Angry Brigade Blasts Into Bush Theatre

By Ben Venables Last edited 44 months ago
Angry Brigade Blasts Into Bush Theatre ★★★★☆ 4

Credit: Manuel Harlan

Londonist Rating: ★★★★☆

It's the early 70s and a crotchety commanding officer at Scotland Yard is receiving stencilled communiques threatening the establishment. Having not read French theorist Guy Debord, he has no idea why 'spectacles' might be a listed target. However, he does have the insight to know he's battling something far more dangerous than the violence coming his way — ideas. Enter young DS Smith to head a new secret unit of student-aged officers to better understand and close in on the revolutionary cell calling themselves The Angry Brigade.

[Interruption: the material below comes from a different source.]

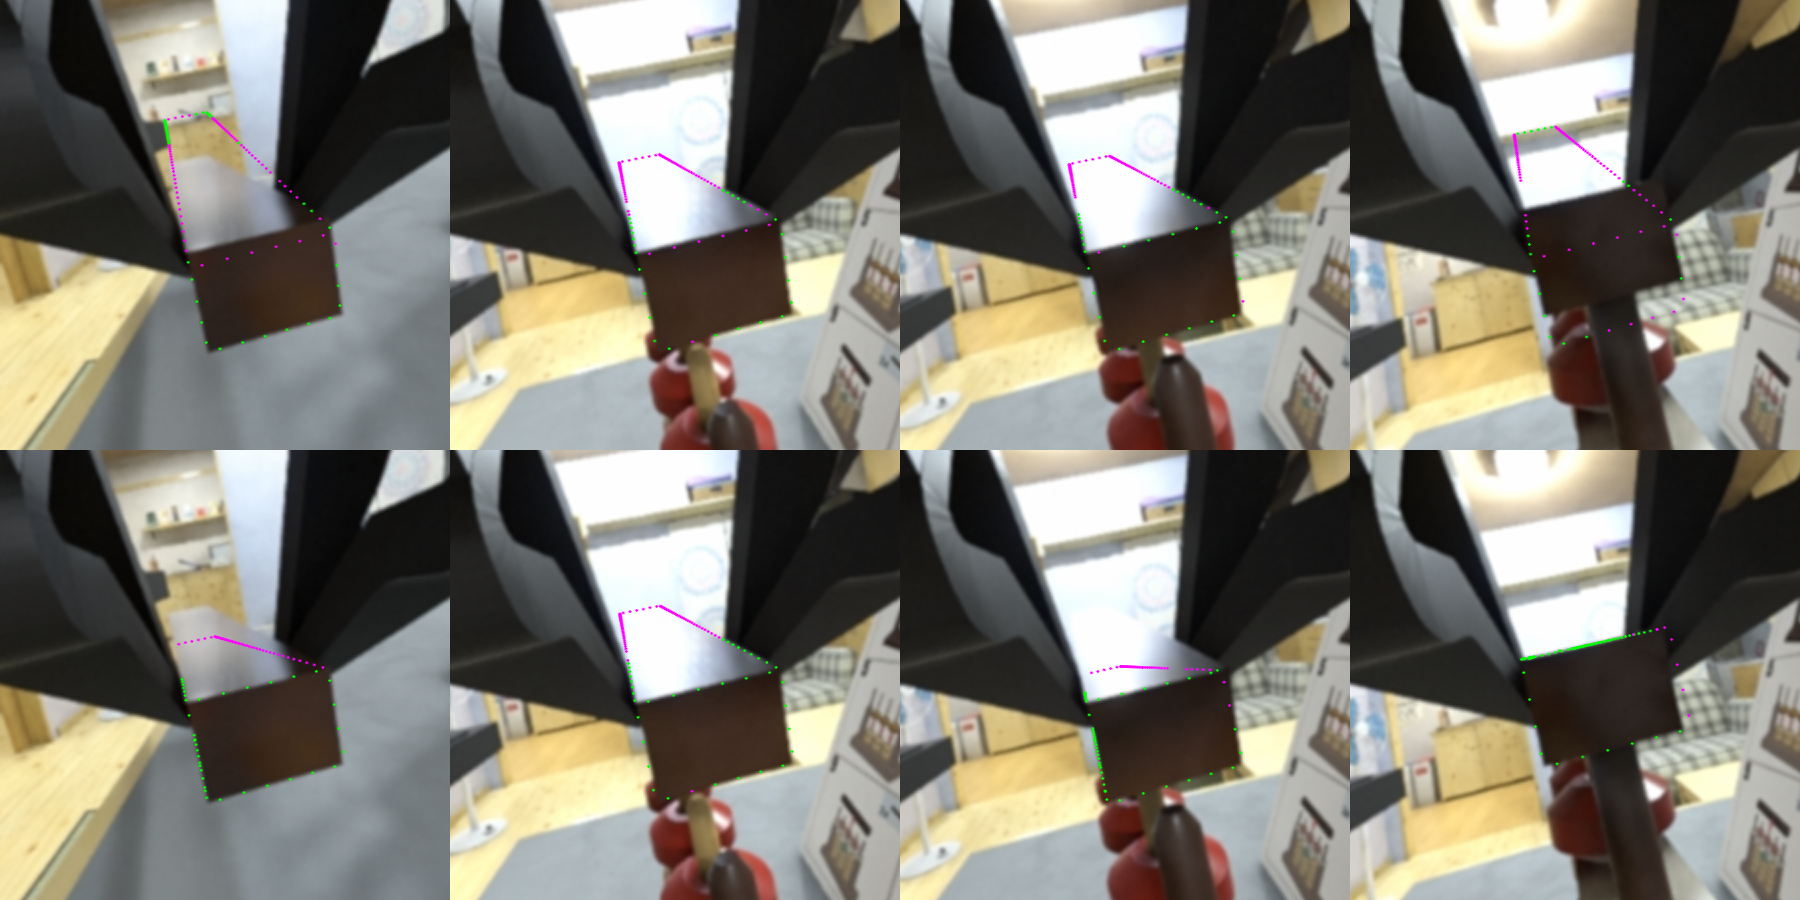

James Graham's play has monster-sized ambition. It's ambitious in its number of characters, its vision, its themes and ideas, its high-speed going-on-twitchy pacing, its scene changes, its set-pieces, its length — and this list is by no means exhaustive. In this sense, the play is also a monster that munches its way through much of its own strengths — yet leaves enough leftover to recommend it. In particular, there's a knockout performance from the young cast of four, who play the whole array of characters with both skill and stamina.

The unit go from a bunch of buttoned-down, provincially-minded bores who fail to understand their quarry, to having a more open outlook via the help of drugs and debauchery. The Angry Brigade themselves are going in the opposite direction: with doubts, desires and haunting visions of childhood memories. The plot stretches credibility at times despite its basis in true events, but it's certainly a colourful journey and one that hits the heart as much as it hits the head.

Whether they're in Scotland Yard or a revolutionary cell, or committed to society's continuity or its overthrow, the young that populate this play are all still trying to make sense of the world. It gives them a troubling innocence, even when they may not be innocent at all.

The Angry Brigade runs at Bush Theatre until 13 Jun. 7.30pm. Tickets £15-£20. Londonist saw this play on a complimentary ticket.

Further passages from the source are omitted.